Deleuze e Guattari são instigantes e nos convidam continuamente a prestar
atenção aos simulacros... esse pequeno quantum de caos que pode inventar
mundos. Mas todos nós, de uma forma ou de outra, nos protegemos desses
simulacros... nos protegemos da invenção e do caos.
No livro Ilusões, de Richard Bach, há uma historinha inicial que conta muito
bem como preferimos ficar apegados a nossas certezas a nos lançarmos na
incerteza da correnteza.
Bruna Lombardi, em um de seus livros, disse que "Quem se entrega sabe que
viver plenamente  é arrancar a rede de segurança e se lançar..."

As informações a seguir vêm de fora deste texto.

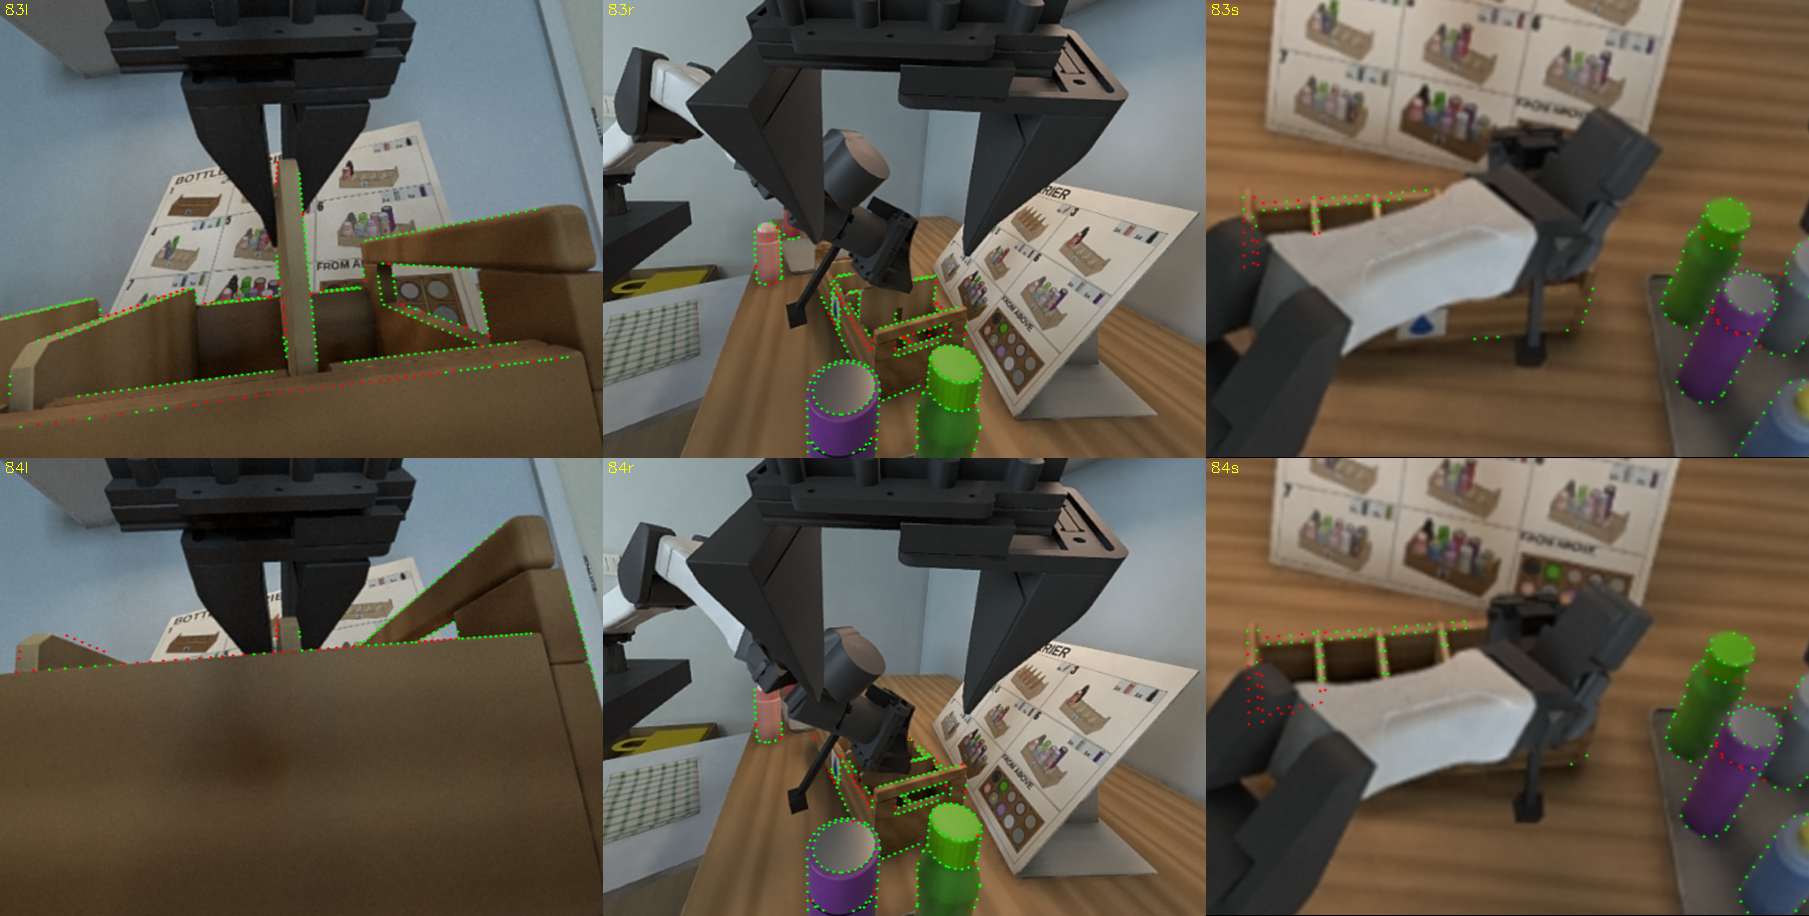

Vejo na figura de Maria do Carmo Araújo (a poetisa sobre a qual comentei no
passado e até coloquei na lista alguns de seus poemas) uma pessoa que se
lança. E nesse lançar se despedaça..., mas se reconstrói e se despedaça de
novo, e se reconstrói...
Ela é uma pessoa muito humilde, fala rápida, com dificuldade em lidar com
limites, muito intensa em seus investimentos. Teve um câncer maligno nos
rins, sendo-lhe imputada a sentença de morte dentro de um mês. Mas resolveu
viver..., viver em todos os sentidos, e há seis anos encontra-se "curada" do
câncer.
Sua intensidade já a fez receber vários rótulos, principalmente o de louca.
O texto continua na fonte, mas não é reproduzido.